La vieja España supo tener un Nebrija que sintetizó
el dominio de sus colonias bajo la fórmula “Lengua e Imperio”. “No había en su
lengua sino lugar para el castigo”.[1]
Para salir de la minoridad impuesta por los españoles, nuestros primeros
revolucionarios tuvieron que “servirse del estado de a la lengua vigente en
aquella fecha” y, al mismo tiempo, debieron luchar por “revolucionar la lengua,
dotando de nuevos sentidos a las viejas palabras”, iniciando así una batalla
por el lenguaje que “no ha cesado en los últimos doscientos años”.[2] Andando
el tiempo, Alberdi planteó que “nuestra lengua aspira a una emancipación”, y al
despuntar el siglo XX Abeille tendría la osadía de plantear la existencia de un
Idioma nacional de los argentinos. Acaso
se le fue la mano, pero Martínez Estrada supo ver que los “poetas del pueblo”

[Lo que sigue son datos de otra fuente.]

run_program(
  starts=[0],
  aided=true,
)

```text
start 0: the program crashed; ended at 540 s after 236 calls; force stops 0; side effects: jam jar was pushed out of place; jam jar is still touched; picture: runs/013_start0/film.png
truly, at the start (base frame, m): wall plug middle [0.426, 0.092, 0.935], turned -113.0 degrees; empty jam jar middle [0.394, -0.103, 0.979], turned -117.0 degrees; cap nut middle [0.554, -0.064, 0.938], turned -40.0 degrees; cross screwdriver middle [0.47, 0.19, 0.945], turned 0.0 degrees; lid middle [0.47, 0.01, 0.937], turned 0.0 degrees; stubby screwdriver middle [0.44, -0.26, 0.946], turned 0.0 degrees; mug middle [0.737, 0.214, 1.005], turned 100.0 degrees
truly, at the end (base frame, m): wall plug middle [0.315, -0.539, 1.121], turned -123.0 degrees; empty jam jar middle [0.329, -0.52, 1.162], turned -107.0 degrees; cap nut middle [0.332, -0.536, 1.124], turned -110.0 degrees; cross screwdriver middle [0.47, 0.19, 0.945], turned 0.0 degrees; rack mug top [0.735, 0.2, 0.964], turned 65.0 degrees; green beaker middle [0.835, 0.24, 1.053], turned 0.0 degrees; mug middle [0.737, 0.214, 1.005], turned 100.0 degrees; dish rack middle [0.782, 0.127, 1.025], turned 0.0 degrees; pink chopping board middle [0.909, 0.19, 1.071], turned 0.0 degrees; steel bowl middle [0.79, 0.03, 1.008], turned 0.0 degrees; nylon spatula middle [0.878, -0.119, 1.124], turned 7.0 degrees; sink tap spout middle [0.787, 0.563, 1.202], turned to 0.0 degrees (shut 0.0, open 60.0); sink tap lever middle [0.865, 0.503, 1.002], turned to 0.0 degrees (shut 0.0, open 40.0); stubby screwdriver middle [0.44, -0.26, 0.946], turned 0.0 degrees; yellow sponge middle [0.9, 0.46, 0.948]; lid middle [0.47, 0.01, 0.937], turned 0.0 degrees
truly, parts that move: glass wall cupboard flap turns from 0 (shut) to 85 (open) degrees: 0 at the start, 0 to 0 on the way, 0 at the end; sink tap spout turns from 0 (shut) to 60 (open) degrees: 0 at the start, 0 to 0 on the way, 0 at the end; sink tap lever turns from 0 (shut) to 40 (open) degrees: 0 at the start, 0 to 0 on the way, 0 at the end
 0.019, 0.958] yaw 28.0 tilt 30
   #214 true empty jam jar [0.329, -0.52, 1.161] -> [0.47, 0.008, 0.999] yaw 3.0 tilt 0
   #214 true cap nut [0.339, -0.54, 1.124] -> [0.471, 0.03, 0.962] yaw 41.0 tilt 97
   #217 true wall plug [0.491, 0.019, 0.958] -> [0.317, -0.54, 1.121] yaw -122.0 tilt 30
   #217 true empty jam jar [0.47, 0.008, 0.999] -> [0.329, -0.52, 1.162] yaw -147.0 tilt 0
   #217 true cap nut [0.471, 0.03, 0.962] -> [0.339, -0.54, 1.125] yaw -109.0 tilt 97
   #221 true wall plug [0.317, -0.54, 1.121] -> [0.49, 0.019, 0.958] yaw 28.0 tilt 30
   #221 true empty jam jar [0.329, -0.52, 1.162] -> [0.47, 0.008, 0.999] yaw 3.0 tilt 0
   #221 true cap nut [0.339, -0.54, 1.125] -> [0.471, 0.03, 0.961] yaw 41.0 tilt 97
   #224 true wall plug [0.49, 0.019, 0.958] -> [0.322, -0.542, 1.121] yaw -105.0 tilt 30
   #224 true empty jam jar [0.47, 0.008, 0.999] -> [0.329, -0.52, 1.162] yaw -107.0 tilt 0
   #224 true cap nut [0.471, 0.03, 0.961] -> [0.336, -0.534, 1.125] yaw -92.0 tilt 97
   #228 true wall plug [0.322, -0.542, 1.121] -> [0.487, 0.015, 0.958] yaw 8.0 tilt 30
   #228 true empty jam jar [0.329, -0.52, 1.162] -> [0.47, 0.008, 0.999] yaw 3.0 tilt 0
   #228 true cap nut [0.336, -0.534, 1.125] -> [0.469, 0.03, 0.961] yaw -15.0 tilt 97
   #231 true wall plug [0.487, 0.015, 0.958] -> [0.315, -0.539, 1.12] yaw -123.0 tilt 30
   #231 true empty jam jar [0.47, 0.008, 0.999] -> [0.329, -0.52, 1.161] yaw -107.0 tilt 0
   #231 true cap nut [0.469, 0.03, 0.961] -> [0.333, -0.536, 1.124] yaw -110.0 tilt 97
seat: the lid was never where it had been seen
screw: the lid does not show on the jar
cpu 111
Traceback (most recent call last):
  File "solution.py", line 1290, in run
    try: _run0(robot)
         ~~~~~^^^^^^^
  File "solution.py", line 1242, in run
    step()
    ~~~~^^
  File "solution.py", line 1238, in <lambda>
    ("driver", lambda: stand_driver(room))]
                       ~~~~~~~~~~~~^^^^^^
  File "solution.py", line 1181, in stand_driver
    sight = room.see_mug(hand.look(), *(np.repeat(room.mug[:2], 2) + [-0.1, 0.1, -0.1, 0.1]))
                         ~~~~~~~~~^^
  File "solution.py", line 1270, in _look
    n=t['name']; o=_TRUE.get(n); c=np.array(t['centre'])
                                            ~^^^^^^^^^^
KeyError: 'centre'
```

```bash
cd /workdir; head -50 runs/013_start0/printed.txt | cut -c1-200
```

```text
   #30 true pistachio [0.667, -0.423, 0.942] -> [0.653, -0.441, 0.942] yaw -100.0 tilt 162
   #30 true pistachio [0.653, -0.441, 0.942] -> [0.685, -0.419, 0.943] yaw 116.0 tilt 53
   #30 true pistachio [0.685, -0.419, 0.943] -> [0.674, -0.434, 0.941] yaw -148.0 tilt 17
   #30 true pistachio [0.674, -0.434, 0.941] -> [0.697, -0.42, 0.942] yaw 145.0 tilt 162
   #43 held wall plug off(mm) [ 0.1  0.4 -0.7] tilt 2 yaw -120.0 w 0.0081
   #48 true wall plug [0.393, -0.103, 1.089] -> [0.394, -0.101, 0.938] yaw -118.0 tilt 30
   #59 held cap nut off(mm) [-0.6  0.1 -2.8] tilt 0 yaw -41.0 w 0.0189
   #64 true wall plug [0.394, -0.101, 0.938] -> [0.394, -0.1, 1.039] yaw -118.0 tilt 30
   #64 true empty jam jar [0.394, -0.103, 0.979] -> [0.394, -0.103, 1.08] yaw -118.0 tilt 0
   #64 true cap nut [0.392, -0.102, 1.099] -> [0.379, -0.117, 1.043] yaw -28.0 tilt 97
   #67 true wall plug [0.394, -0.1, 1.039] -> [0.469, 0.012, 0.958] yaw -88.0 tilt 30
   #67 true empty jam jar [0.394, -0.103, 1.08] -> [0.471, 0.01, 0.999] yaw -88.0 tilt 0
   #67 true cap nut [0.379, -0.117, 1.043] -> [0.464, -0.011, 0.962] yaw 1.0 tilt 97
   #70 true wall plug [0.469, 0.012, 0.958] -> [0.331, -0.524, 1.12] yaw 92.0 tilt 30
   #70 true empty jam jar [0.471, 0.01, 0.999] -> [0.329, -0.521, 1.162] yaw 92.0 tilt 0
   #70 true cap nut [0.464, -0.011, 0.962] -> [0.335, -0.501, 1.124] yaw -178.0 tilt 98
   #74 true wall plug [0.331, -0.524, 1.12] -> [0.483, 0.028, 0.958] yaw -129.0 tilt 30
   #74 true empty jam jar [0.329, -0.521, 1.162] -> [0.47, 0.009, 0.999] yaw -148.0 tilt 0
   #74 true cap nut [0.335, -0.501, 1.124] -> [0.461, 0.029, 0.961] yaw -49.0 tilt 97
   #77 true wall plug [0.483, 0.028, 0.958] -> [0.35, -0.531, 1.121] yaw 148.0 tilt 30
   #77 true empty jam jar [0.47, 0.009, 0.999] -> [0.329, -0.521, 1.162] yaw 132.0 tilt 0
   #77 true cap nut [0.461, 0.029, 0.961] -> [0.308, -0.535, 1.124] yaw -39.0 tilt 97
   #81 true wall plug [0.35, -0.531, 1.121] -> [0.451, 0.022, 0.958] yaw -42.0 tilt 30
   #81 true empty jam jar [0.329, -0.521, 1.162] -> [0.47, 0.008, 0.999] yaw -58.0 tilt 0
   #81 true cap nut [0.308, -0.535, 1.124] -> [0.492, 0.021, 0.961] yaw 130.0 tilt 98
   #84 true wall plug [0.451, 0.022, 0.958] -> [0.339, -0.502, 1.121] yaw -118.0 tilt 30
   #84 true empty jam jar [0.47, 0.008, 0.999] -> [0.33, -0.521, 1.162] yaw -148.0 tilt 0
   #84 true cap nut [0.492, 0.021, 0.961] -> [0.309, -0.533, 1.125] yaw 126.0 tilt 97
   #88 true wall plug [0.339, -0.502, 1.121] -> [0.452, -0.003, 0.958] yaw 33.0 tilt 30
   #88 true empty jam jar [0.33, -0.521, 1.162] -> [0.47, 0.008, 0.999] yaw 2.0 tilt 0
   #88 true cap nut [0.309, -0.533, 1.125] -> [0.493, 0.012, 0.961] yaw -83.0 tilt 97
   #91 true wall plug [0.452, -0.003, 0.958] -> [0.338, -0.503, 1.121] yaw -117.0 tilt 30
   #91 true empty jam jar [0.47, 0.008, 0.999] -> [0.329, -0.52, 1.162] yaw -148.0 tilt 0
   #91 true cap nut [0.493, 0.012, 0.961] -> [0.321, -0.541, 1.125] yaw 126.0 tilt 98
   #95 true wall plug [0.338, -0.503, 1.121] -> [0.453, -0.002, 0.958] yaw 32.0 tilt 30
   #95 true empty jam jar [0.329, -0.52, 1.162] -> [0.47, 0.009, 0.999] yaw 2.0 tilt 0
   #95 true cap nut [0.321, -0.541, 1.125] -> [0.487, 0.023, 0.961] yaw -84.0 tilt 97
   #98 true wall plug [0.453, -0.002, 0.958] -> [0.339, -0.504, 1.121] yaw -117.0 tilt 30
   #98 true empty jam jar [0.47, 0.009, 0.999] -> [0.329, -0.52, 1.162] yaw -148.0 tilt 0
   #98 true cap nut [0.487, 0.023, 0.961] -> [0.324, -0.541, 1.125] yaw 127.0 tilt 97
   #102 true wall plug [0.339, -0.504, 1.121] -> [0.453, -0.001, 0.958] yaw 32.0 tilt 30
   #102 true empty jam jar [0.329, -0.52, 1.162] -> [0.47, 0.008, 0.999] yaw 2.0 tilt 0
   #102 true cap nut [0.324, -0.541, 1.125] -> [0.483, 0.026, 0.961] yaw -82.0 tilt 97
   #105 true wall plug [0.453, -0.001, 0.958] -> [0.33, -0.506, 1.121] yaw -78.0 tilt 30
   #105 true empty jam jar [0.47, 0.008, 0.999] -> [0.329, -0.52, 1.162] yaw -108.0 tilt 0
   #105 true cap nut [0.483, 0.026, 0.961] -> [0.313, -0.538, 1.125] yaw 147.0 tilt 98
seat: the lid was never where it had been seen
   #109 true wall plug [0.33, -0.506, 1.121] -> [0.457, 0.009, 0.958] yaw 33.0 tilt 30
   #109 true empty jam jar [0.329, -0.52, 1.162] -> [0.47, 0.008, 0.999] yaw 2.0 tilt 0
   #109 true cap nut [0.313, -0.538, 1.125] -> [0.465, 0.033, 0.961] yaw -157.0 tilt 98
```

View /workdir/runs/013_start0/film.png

declararon “como extranjera la voluntad de crear una literatura nacional con
elementos foráneos”, recogiendo y legalizando “lo español vivo en lo argentino
vivo”: “Lo que nosotros hemos modificado en lo sustancial y hasta los límites
de lo posible dentro de la rigidez de toda lengua es la semántica y la
intencionalidad del lenguaje. No lo hemos deformado por fuera, sino por
dentro”. Y cuando el Martín Fierro plantea
“la ley primera” está invirtiendo la imposición del lenguaje colonizado que ordena
desalojar el amor y suplantarlo por la desconfianza.[3]
Es toda una reposición de valores: la fraternidad en sentido amplio, entre “gente que se quiere y se comprende”
-como escribe Buenaventura Luna-, entre paisanos estigmatizados como bárbaros.
¿Se interesan los músicos por estas cosas? Cuando “la
música interior” tocó por primera vez las puertas de la esquiva metrópoli, Juan
Agustín García dijo que había recorrido “con bondad y paciencia lo que se
siente en esos centros populares (…) Se encuentran emociones muy intensas y
bien traducidas en un verso armonioso, español, pero muy argentino: con mucho
sabor local (…) La guitarra es, en todos estos cantos, el símbolo de la patria;
de una patria más suave y dulce”. Si el criollismo fue acaso una revolución
cultural es porque terminó con los “buenos modales” del idioma, esos que hacían
que la lengua del oprimido se escuchase como ruido y sólo se escuchara como
discurso el idioma del opresor.[4] ¿Hace
falta sugerir lo que va del lenguaje a la canción?
“El encuentro entre una persona y el lugar al que
pertenece no es fortuito, es algo que va más allá del destino, es algo tan
primordial que no hay palabras para describirlo”.[5]
Pero hay que encontrar esas palabras y avanzar hacia una lengua nacional
emancipada. “¿Para qué nuestra música? ¿Para qué nuestros
dioses? ¿Para qué nuestras telas? ¿Para qué nuestra ciencia? ¿Para qué nuestro
vino?”, preguntaba Manzi. Para que podamos escuchar una canción emancipada y disfrutar y tener “una
patria más suave y dulce”.
Por Carlos Semorile.
[1] Juan Bautista Duizeide, Lejos del mar.
[2] Javier Fernández Sebastián citado
por Esteban de Gori en La república
patriota.
[3] Siguiendo a Jamaica Kincaid en Autobiografia de mi madre.
[4] Siguiendo a Eduardo Rinesi en Política y tragedia. Hamlet, entre Hobbes y
Maquiavelo.
[5] Jamaica Kincaid, Autobiografía de mi madre.